Before the elections

In July 2019, Boris Johnson was elected as Conservatives’ leader and appointed as Prime Minister, after Theresa May‘s resignation. Johnson could not get Parliament to approve a revised withdrawal agreement by the end of October and chose to call for a new elections. The Conservative Party, having failed to obtain a majority in the 2017 general election, had faced a prolonged parliamentary deadlock over Brexit while it governed in minority with the support of the Democratic Unionist Party (DUP).

The elections

The election resulted in a Conservative win with a landslide majority of 80 seats (their largest majority since 1987), with the party making a net gain of 48 seats and winning 43.6% of the vote (the highest percentage by any party since 1979). The Labour Party performed poorly, making a net loss of 60 seats while winning 32.1% of the vote.

The Scottish National Party (SNP) made a net gain of 13 seats and won 3.9% of the vote. The Liberal Democrats improved their vote share to 11.6% in the election, but made a net loss of one seat. The election also saw both the Social Democratic and Labour Party (SDLP) and Alliance Party of Northern Ireland re-gain representation in the Commons.

The future of UK

Scotland

Scotland’s First Minister Nicola Sturgeon said a second referendum on Scottish independence should be held in 2020.

The SNP‘s goal is for Scotland to leave the United Kingdom and rejoin the EU as an independent member state. But how could this happen?

Why is Scottish independence back in the spotlight? The first Scotland independence referendum was held in September 2014, with the No campaign winning 55% of the votes.

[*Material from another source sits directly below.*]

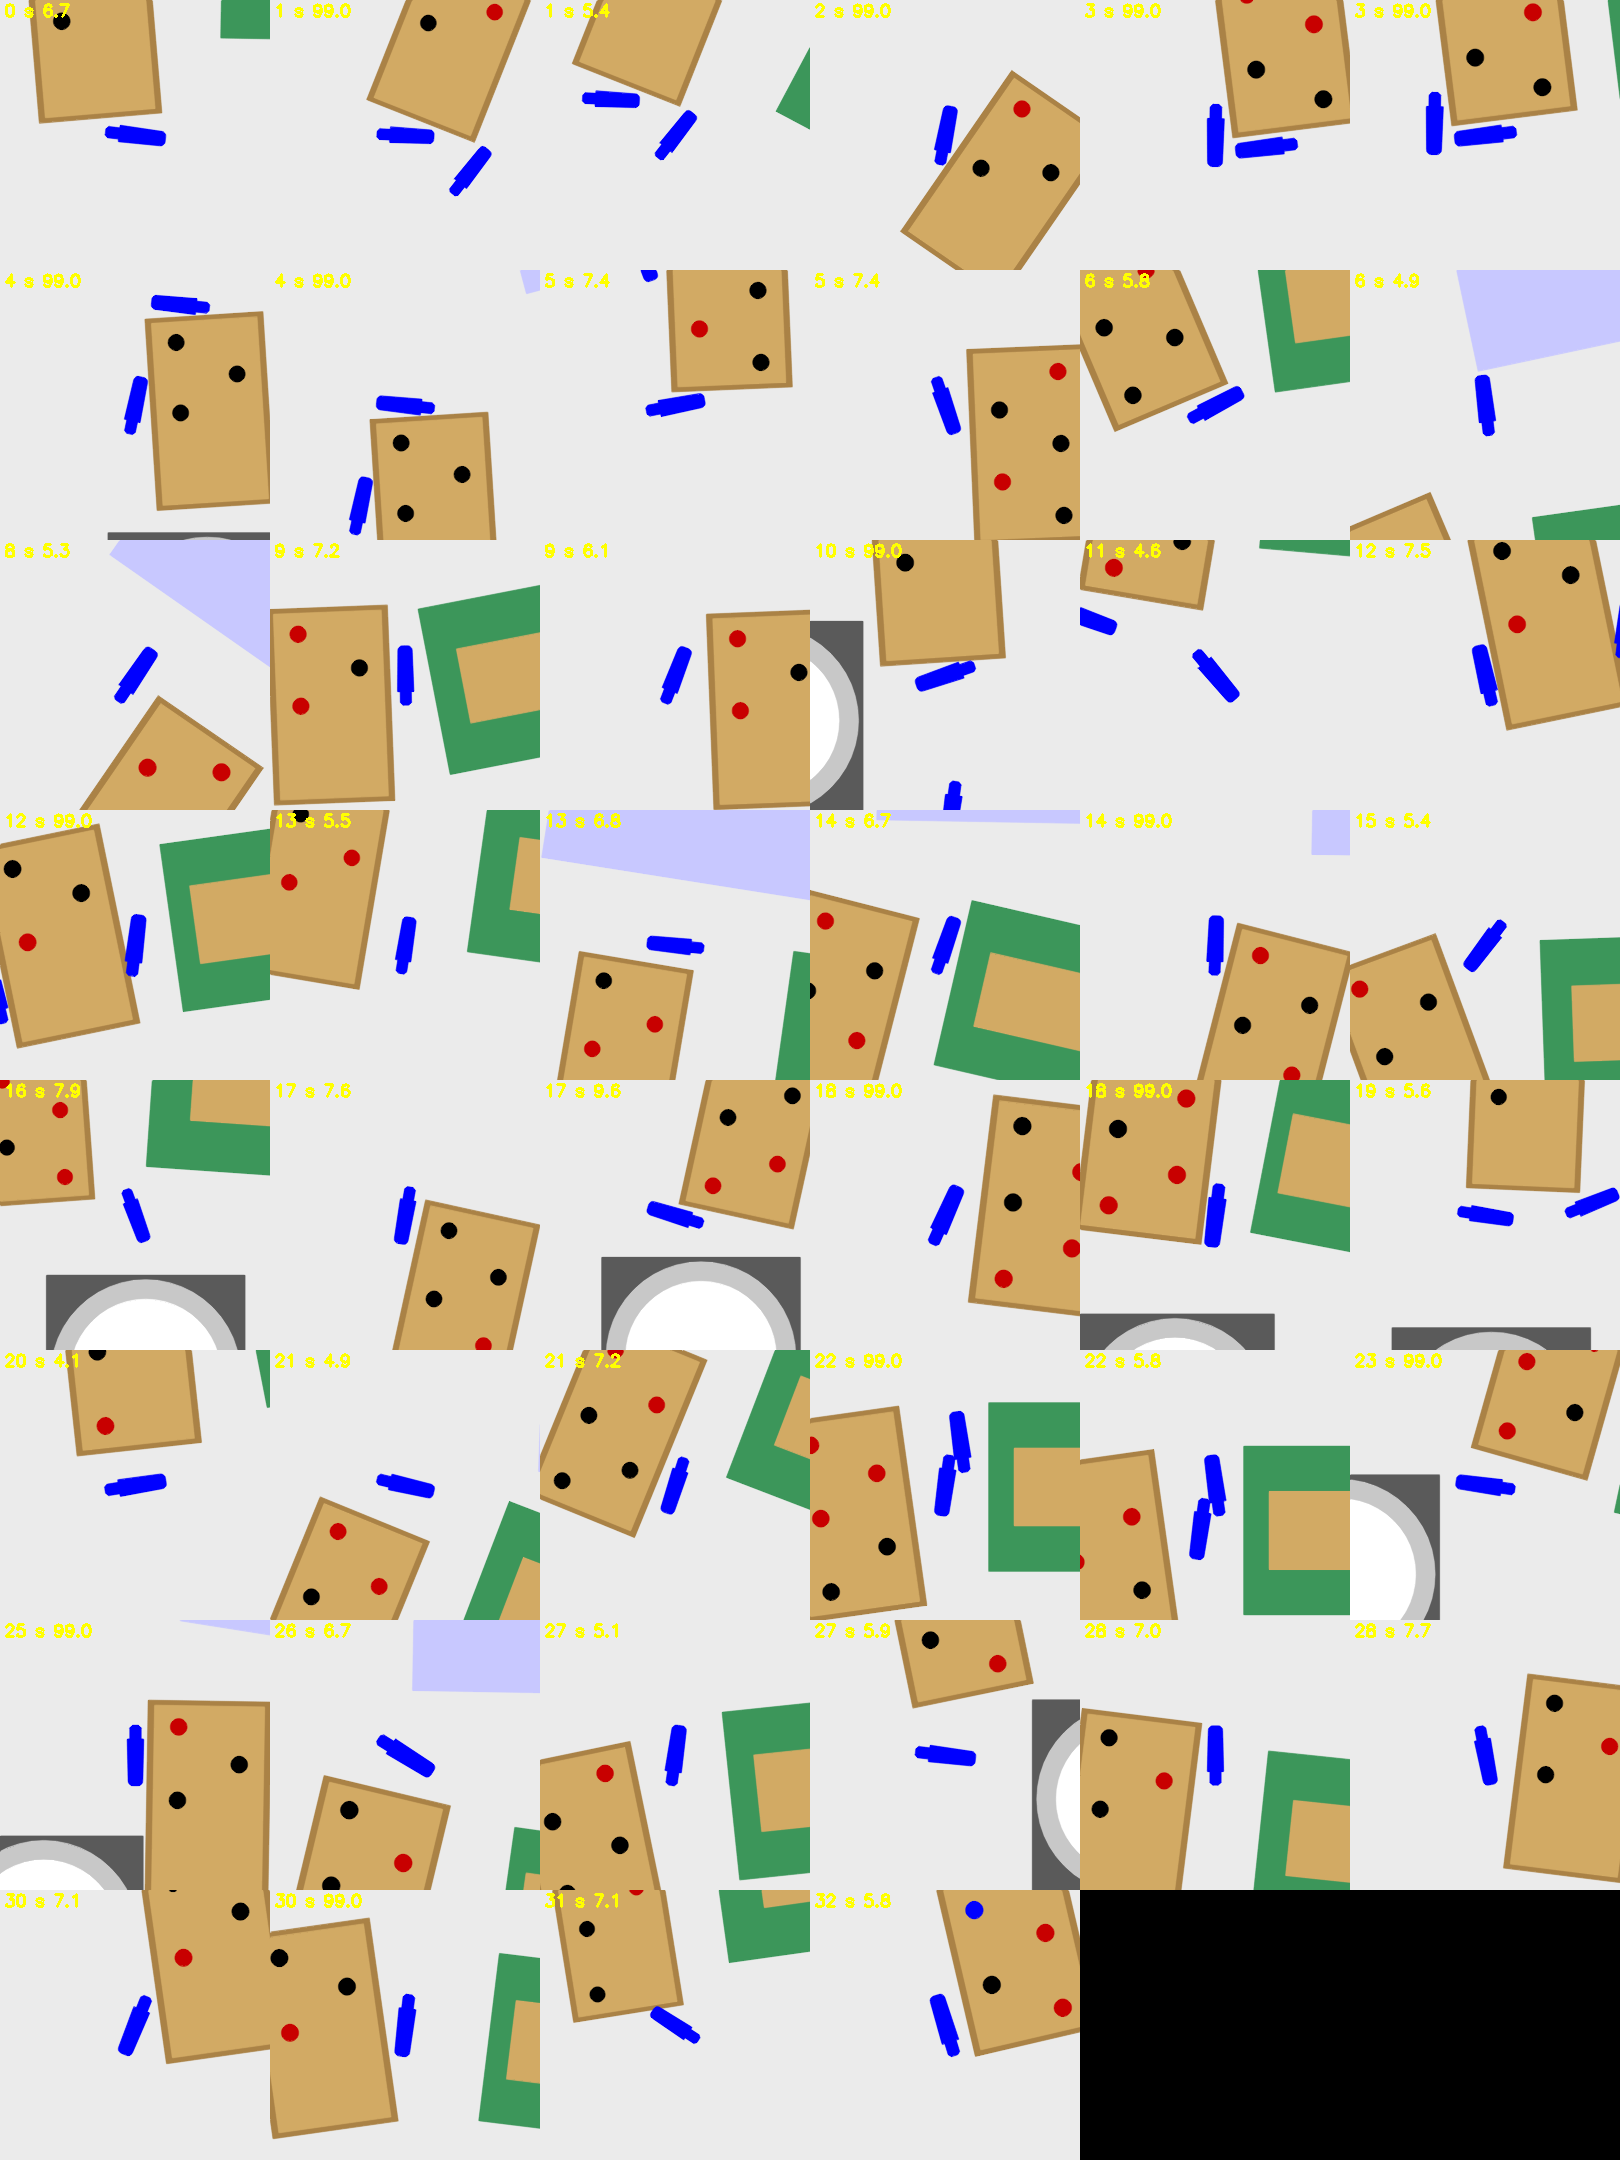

In 2016, Brexit happened. Voters in Scotland backed Remain by 62% – but those across the UK as a whole voted Leave by 52%.

The SNP saw this as a “material change in circumstances” which would justify a second independence ballot, because Scotland faced being taken out of the EU “against its will”. What it will happen if YES vote will win?

Northern Ireland

Irish Republican Catholic separatists, Irish Protestant trade unionists and loyalists to the British government have been seriously concerned about the impact of the impending Brexit.

Northern Ireland, a politically turbulent region of the United Kingdom, has been strangely silent since the 1998 Good Friday agreement between the British government, the Irish government and the main Protestant and Catholic parties in the region was signed.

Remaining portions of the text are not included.